У Тео вдруг сердце заколотилось в груди. Какая замечательная новость! Может быть, у него не было видения по какой-то причине, а эта женщина увидела его через двадцать один год? Значит, он будет жив в это время, а Ллойд просто-напросто ошибся.
— Да? — едва дыша, произнес Тео.
— Вы уж простите, что я вас побеспокоила, — сказала Кэтлин. — Вы не скажете, какое видение было у вас?
— У меня не было никакого видения, — выдохнул Тео.
— О! Как печально это слышать. Но… ну тогда, по всей видимости, это не было ошибкой.
— О чем вы? Что не было ошибкой?
— Мое видение. Я находилась здесь, у себя дома, в Йоханнесбурге, и читала газету за ужином, но только это была не бумажная газета. Это было похоже на тонкий лист пластика — что-то вроде компактного компьютера. Словом, та статья, которую я читала, оказалась… Простите, но иначе не скажешь. Эта статья была о вашей смерти.
Однажды Тео читал рассказ лорда Дансени
[16]
о человеке, которому отчаянно хотелось прочесть завтрашнюю газету сегодня, и когда его желание наконец исполнилось, он с ужасом прочел собственный некролог. Он был настолько потрясен этим, что умер, и эта новость, естественно, попала в газету, вышедшую на следующий день. Но тут речь шла не о завтрашней газете, а о той, которая выйдет через двадцать лет.
— О моей смерти, — повторил Тео, и эти слова для него самого прозвучали так, словно он никогда не слышал их на занятиях по английскому языку.
— Да, именно так.
— Послушайте, откуда мне знать, что это не розыгрыш?! — возмутился Тео.
— Извините. Я знала, что не стоит вам звонить. Я…
— Нет, нет, нет. Не вешайте трубку. Пожалуйста, повторите свое имя и продиктуйте номер вашего телефона. На дисплее высветилось только «вне зоны доступа». Позвольте, я вам перезвоню. Наверное, этот звонок обойдется вам в целое состояние.

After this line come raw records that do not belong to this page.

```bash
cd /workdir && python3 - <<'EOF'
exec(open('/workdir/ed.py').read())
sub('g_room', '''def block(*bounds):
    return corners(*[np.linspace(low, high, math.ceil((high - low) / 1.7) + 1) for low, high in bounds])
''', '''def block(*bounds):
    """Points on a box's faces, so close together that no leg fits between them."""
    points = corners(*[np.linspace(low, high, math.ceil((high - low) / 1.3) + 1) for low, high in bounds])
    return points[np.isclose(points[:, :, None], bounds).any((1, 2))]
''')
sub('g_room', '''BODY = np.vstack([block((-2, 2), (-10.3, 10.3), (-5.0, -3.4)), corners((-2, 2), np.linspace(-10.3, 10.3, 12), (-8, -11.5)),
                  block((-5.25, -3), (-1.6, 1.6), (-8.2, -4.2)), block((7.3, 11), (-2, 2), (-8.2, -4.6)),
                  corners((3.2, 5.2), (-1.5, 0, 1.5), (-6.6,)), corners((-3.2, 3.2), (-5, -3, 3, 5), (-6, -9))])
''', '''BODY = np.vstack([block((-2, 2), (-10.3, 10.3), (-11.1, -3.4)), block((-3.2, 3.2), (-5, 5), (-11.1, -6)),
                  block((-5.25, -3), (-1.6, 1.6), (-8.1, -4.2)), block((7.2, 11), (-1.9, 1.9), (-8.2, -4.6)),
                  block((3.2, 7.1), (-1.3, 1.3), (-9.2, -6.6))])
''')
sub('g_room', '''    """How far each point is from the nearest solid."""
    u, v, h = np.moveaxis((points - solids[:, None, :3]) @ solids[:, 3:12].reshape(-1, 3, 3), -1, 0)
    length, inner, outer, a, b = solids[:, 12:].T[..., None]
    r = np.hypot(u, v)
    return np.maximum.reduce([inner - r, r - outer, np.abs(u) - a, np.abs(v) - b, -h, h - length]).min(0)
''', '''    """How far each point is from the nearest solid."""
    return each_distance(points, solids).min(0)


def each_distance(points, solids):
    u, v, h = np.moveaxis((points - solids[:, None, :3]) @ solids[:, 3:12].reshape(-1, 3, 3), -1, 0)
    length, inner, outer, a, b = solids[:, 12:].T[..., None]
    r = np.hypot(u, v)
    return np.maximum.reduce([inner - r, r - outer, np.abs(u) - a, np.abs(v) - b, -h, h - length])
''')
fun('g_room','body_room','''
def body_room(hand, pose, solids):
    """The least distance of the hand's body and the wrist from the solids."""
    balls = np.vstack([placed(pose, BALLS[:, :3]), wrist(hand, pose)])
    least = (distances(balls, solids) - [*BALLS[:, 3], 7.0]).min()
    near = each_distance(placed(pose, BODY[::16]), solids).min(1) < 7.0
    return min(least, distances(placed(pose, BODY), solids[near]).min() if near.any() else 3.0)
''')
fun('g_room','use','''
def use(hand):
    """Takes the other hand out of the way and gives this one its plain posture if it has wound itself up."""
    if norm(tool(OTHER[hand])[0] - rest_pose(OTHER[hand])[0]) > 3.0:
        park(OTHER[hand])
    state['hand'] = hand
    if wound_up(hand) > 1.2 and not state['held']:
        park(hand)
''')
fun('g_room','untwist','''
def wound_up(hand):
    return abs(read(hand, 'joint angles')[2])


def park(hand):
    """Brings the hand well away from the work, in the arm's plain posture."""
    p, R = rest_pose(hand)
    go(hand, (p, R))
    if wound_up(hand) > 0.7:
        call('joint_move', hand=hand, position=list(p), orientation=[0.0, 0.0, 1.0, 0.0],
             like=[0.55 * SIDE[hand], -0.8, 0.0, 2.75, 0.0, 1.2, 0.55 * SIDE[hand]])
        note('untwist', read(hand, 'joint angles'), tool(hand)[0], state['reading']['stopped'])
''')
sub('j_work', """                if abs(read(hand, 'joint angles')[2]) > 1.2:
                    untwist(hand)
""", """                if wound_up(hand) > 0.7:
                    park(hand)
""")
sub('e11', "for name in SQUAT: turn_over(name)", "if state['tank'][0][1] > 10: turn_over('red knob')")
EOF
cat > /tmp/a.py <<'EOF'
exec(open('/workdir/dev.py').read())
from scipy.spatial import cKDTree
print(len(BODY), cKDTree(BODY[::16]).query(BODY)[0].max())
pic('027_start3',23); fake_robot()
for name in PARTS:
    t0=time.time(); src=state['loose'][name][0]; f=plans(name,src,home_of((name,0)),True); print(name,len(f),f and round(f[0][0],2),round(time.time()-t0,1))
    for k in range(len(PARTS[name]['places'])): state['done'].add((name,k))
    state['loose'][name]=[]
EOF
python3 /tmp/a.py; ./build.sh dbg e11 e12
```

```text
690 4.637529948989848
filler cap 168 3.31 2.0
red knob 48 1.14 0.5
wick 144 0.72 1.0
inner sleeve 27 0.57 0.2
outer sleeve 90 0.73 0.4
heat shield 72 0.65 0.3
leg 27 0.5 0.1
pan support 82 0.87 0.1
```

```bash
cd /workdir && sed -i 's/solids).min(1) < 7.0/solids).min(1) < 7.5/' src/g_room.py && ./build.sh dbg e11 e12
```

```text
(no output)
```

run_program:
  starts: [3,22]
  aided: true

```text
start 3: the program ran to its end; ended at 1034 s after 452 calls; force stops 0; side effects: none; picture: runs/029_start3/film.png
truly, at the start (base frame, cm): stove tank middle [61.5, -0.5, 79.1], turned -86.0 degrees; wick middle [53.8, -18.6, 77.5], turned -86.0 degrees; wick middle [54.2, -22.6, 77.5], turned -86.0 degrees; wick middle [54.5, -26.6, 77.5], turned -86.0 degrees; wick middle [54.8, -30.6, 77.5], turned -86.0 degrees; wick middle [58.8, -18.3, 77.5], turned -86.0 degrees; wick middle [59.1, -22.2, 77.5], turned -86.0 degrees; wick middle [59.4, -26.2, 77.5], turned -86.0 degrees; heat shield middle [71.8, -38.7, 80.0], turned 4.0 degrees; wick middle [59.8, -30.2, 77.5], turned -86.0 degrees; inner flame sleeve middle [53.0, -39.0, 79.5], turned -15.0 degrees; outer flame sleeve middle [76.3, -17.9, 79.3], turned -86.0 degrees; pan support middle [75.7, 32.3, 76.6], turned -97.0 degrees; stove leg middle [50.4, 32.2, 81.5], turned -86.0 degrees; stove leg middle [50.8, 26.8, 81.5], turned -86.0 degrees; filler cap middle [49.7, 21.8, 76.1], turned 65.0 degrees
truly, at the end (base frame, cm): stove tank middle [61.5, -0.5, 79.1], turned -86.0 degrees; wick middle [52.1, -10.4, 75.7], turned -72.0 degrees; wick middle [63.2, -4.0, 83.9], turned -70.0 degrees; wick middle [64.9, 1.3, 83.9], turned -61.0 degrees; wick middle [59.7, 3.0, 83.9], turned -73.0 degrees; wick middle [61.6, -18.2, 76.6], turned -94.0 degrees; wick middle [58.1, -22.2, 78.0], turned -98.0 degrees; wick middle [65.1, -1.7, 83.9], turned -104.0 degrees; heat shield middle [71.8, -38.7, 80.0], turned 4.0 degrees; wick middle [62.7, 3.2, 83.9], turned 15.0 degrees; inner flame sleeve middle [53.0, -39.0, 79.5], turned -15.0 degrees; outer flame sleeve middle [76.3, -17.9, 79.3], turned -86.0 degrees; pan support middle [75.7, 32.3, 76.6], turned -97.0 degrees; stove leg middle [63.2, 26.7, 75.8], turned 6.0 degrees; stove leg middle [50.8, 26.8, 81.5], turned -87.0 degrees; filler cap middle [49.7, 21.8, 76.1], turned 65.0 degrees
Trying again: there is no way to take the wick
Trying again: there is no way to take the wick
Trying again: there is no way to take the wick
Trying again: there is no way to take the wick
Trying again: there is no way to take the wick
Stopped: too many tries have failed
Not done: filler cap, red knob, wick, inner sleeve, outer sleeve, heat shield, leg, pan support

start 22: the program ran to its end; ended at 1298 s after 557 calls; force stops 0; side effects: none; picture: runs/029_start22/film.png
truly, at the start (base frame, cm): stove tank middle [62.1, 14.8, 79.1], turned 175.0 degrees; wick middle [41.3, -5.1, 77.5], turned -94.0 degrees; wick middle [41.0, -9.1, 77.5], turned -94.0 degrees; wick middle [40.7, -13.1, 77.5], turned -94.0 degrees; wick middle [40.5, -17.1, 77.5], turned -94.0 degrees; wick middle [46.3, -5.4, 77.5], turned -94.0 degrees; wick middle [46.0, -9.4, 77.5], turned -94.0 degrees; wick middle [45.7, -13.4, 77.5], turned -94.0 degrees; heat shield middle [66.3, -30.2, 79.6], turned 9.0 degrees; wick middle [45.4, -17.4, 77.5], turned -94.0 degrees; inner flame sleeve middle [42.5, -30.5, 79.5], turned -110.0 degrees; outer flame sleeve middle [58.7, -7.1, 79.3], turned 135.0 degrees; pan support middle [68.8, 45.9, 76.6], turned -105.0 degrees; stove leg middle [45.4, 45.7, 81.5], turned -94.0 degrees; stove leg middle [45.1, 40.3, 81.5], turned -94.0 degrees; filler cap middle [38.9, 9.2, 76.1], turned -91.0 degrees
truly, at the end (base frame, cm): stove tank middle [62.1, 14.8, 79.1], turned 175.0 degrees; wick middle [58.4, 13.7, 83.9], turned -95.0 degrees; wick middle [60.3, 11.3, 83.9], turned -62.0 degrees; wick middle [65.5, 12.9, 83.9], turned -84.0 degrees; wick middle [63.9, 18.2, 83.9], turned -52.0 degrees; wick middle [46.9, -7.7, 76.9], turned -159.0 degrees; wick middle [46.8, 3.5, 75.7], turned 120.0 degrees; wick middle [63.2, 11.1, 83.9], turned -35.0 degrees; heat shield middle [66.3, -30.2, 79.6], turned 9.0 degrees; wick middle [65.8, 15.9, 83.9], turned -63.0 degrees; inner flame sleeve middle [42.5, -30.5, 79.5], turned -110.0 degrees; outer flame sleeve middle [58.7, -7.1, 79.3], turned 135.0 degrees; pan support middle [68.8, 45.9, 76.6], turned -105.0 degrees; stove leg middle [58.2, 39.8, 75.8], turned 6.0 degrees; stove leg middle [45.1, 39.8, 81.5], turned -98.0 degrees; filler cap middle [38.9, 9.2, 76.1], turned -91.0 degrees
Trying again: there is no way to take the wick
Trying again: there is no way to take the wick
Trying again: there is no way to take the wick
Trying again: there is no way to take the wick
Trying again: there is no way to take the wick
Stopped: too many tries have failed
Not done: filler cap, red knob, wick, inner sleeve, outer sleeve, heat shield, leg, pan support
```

— Меня зовут, как я уже сказала, Кэтлин Деврис. Я медсестра, работаю в доме для престарелых. — Она продиктовала номер своего телефона. — Но ничего страшного, я сама оплачу разговор. Поверьте, мне от вас ничего не нужно, и я вовсе не пытаюсь вас обмануть. Но понимаете… я постоянно вижу, как люди умирают. В нашем доме для престарелых каждую неделю умирает какой-нибудь пациент, но этим людям за восемьдесят или даже за девяносто. А вы… Ведь вам будет всего сорок восемь, когда вы умрете. Вы слишком молоды. Вот я и решила позвонить. Подумала: вы узнаете обо всем и, может быть, сумеете как-то предотвратить свою смерть.
Тео несколько секунд молчал. Потом спросил:
— В некрологе сказано, отчего я умер? — На мгновение он почувствовал даже что-то вроде радости из-за того, что новость о его смерти попала на страницы международных газет. Он чуть было не спросил, не было ли в газете сказано, что он лауреат Нобелевской премии. — Может быть, нужно проверить холестерин. Я умру не от инфаркта?
Кэтлин несколько секунд молчала.
— Гмм… Доктор Прокопидес, простите, но, видимо, мне нужно было выражаться точнее. Я прочла не некролог. Это было сообщение… — Она запнулась и судорожно сглотнула: — Сообщение о вашем убийстве.
Тео не в силах был вымолвить ни слова. Он мог бы переспросить, но какой смысл? Ему было двадцать семь, на здоровье он не жаловался. Он и сам несколько минут назад думал о том, что, по идее, не должен был умереть от какой-нибудь болезни всего через двадцать один год. Но… убийство?
— Доктор Прокопидес? Вы меня слышите?
— Да. — Пока слышал.
— Я… Мне очень жаль, доктор Прокопидес. Представляю, как вы потрясены.
Тео еще несколько секунд молчал. Наконец он обрел дар речи:
— А в этой статье, которую вы читали, было сказано, кто меня убил?
— Боюсь, нет. По всей видимости, это нераскрытое преступление.
— Ну а о чем же говорилось в этой статье?
— Я записала по памяти. Могу послать вам электронной почтой, но, думаю, будет лучше, если я вам прочту. Только поймите, это моя запись. За каждое слово не ручаюсь, но все же я записала достаточно точно. — Она помедлила, кашлянула и продолжила: — Заголовок был такой: «Застрелен физик».